After cultivating such a bond, it is impossible to just walk away from that relationship without losing at least a small piece of ourselves.
It is even more difficult to cope with that loss when the person we regard as “the one” cannot be with us because they are with someone else.
This week’s question – What should you do if you’re attracted to someone you can never be with, and each relationship you have attempted since meeting this person you keep comparing them to that individual, and they never measure up? – was sent in by a reader who is married and was involved with a man who is married to someone else.
Their feelings for each other were deepened by a brief, “passionate” intimate encounter, which they both agreed was morally wrong. She was single at the time, but he was married.
After seven years and three partners, she got married; and today they both still attend the same church, their spouses are good friends, and the families visit each other’s home.
Her query sought advice on how to cope with her feelings as she dares not discuss this with anyone. She still feels the same way about her former lover and, according to her, he has expressed similar feelings for her. But she does not want to get involved with him again, and though she keeps praying for answers on this, her feelings to be with him again are intensifying.
The calls we received similarly related to loving someone but being unable to be with that individual as she was with another person, and thereafter always finding yourself – sometimes consciously, but mostly subconsciously – comparing your new love with your ideal.
When challenged on the pointlessness of dwelling on ‘what if’ rather than focusing on reality, each caller suggested that in life one has only one soulmate, and when you lose that person you never quite achieve the happiness most of us seek.
A few even quoted the famous lines from Alfred Lord Tennyson’s poem In Memoriam: ” ‘Tis better to have love and lost than never to have loved at all.”
We look at this matter from a different perspective.
People tend to want most what they should not, or cannot, have. And the more it is dangled in front of them, the more they desire it.
Yes, we all want to be loved. And yes, many of us were involved with someone who rocked our world so much that we think of them whenever we feel good or want to feel good. After all, memories – the good and the bad – are those things that will always be with us.
However, to live our lives with one person while always cherishing another is just plain crazy. By doing that, you never fully appreciate who you are with and tend not to explore the full possibilities of that relationship.
Also, you cheat yourself out of finding true love and happiness by always comparing what you have to what you had. What’s the point in that?
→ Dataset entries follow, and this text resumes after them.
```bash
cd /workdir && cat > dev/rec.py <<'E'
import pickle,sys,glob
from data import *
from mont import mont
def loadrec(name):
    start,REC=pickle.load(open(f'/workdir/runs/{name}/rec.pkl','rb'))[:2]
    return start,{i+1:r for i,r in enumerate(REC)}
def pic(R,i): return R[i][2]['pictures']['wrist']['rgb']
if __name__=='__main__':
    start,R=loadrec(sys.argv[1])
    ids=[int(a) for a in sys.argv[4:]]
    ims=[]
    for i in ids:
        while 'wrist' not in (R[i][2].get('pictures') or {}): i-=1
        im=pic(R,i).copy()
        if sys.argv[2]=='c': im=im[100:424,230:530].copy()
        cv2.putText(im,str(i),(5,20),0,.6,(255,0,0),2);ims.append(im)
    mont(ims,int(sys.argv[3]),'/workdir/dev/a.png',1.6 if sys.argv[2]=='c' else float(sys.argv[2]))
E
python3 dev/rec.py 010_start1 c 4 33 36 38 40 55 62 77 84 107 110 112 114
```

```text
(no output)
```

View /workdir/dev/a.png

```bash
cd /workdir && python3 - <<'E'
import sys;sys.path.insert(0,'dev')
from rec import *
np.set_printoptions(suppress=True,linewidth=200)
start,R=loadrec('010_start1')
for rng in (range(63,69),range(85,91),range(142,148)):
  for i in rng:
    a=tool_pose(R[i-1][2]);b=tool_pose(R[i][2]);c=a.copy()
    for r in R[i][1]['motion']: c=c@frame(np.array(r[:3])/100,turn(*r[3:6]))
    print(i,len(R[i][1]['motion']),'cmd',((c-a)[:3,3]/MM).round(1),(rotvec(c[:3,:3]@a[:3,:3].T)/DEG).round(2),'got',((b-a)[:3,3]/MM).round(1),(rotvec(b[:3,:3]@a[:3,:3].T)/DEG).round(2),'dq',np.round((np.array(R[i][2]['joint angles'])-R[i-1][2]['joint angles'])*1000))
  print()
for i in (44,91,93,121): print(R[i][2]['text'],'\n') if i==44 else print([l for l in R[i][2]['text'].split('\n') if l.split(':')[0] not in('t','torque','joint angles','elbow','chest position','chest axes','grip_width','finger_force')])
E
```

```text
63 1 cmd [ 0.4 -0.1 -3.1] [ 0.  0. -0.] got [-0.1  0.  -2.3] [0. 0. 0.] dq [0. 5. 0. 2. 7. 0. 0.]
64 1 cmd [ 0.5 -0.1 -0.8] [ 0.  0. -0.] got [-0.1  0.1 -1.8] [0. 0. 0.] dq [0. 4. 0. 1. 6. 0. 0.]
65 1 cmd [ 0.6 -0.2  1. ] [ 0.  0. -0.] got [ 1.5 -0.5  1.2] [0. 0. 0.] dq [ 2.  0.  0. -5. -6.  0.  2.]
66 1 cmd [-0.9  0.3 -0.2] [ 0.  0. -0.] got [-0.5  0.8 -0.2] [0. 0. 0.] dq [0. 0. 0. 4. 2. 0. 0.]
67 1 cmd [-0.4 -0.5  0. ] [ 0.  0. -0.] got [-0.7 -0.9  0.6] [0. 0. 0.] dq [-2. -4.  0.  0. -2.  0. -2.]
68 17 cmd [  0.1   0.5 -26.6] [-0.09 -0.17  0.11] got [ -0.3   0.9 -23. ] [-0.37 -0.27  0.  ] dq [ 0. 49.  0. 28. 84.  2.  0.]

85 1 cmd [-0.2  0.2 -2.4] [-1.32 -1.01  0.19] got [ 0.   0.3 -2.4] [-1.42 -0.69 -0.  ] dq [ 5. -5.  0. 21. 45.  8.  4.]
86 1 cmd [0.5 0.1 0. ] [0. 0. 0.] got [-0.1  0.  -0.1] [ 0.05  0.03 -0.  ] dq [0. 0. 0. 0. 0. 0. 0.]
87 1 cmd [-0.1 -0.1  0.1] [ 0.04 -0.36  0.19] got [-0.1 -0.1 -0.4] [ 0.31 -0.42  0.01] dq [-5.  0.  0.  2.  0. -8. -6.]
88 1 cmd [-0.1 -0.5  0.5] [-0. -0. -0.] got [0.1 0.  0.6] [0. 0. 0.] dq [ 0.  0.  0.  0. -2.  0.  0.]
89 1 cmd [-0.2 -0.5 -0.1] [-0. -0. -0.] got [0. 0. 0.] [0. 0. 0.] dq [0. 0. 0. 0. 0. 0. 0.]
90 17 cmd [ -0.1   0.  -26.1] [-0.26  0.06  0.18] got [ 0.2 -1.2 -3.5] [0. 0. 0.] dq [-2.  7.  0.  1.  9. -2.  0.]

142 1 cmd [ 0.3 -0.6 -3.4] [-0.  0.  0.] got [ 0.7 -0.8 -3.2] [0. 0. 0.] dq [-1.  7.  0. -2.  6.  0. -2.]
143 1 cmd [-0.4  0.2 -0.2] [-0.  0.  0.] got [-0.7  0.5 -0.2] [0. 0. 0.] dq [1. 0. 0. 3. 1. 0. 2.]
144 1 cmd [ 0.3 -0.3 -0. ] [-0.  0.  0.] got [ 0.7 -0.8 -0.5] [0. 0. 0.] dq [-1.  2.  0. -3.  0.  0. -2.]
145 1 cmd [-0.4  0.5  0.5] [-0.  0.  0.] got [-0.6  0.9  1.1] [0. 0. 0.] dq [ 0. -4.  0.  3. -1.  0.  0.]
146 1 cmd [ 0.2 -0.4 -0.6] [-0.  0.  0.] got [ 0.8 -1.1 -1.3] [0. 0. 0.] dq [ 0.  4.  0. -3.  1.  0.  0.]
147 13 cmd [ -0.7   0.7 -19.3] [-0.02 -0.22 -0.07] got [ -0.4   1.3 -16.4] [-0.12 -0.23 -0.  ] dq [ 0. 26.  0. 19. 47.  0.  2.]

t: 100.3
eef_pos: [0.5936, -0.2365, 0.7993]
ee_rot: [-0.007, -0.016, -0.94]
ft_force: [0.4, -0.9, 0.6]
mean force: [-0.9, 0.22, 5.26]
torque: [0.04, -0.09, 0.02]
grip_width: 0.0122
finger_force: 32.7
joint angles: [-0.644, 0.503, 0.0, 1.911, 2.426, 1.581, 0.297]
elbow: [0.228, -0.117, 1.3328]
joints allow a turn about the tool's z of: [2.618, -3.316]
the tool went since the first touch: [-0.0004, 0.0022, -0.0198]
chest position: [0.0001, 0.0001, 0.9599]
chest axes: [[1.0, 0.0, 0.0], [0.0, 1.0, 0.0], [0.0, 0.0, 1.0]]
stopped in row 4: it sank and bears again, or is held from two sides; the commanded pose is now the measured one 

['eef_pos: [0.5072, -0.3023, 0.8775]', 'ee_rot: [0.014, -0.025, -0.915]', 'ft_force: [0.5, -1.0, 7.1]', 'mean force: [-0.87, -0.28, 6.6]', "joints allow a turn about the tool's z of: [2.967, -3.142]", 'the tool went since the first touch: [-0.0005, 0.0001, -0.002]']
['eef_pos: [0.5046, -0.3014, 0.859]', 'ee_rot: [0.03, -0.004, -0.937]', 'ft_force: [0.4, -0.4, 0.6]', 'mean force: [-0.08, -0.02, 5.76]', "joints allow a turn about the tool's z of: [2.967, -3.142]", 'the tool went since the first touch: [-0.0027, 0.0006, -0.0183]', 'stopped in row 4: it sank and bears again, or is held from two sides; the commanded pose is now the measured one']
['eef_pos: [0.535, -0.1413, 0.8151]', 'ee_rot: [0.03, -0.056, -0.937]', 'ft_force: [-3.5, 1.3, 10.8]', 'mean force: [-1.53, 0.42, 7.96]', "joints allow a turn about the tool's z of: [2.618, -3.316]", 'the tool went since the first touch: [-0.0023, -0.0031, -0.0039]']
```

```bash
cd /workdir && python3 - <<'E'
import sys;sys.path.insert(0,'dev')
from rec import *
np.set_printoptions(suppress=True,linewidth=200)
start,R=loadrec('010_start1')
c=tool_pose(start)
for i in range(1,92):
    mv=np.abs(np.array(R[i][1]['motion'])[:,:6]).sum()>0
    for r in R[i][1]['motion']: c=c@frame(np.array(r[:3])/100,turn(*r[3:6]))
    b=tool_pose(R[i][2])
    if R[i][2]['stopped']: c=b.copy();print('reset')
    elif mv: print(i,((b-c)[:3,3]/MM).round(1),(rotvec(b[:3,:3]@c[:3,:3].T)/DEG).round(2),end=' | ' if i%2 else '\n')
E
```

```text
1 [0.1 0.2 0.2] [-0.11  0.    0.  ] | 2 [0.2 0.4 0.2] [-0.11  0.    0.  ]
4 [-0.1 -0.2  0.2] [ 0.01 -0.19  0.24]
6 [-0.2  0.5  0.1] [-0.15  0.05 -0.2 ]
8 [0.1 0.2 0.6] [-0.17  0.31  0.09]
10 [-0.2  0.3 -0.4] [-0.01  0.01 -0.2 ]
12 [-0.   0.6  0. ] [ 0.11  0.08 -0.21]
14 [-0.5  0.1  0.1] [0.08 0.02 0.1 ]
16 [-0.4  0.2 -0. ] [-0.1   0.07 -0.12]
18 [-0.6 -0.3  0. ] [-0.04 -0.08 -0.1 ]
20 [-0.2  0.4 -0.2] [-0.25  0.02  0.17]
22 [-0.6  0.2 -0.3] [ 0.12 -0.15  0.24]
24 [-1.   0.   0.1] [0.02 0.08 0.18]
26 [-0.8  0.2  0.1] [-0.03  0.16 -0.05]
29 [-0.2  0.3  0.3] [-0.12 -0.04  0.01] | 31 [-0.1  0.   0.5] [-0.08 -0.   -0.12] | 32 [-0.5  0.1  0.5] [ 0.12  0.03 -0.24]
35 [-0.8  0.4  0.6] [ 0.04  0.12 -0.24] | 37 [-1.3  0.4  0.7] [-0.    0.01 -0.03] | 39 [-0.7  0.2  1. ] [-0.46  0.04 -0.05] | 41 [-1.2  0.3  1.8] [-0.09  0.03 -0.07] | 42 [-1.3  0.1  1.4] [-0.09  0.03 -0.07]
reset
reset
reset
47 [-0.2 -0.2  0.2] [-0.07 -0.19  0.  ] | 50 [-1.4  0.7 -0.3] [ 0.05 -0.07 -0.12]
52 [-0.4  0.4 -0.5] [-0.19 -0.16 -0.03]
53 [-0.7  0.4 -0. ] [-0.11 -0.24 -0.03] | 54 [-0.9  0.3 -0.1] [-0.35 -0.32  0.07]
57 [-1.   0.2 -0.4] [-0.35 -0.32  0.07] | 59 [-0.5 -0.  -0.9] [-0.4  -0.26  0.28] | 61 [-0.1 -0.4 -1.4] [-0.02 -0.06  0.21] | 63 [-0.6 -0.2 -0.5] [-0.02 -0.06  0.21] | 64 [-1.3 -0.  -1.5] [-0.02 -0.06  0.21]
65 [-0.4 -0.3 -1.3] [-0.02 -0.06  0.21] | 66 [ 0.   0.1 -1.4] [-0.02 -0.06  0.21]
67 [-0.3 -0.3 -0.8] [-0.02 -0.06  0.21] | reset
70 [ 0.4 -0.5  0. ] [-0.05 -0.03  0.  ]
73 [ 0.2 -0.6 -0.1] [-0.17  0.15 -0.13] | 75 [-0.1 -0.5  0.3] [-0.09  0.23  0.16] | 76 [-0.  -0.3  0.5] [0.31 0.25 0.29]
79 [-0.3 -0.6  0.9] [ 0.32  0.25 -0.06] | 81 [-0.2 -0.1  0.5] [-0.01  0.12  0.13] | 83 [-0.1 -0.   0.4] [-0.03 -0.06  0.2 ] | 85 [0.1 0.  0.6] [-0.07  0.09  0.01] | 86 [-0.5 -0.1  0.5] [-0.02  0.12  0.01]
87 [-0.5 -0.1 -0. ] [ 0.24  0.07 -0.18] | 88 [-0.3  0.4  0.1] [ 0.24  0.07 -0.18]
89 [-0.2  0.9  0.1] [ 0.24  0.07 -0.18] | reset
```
What you have is either worth it, or it is not. If it is not, then you are wasting your time and should move on. If you think it is worthwhile, then you should seek to develop that relationship to the fullest to see if it satisfies your desires.
Another point to consider is lust. We tend to lust after those we would like in our lives, and when the times together were fun and the sex great, we tend to put them on a pedestal – they become our benchmark.
We then call what we’re feeling love, but it is our innermost urges at work more than anything else.
The reality is that all human beings are special in their own way and deserve to be treated so. They are things that they will do that we may dislike, and vice versa. But you are together, so every opportunity should be taken to develop that relationship without burdening it with comparisons with former lovers. It is not fair to either partner when this happens. Life is too short to be unhappy!
The following are edited versions of responses:
* “Sometimes the grass not only looks greener on the other side, it actually tastes and feels better too. It’s at its most desirous when it does not belong to you, though, and that is the trap . . . When you’re in a situation like this, redouble your efforts to build a sounder relationship with your partner.”
* “There is someone for everyone in this world, but if the someone you want is really with someone else, that doesn’t mean you can’t find those qualities you want in another person.”
* “There is the one you love and the one who loves you. Even if you cannot be with the person you love, you may find what you’re seeking in the person who loves you.”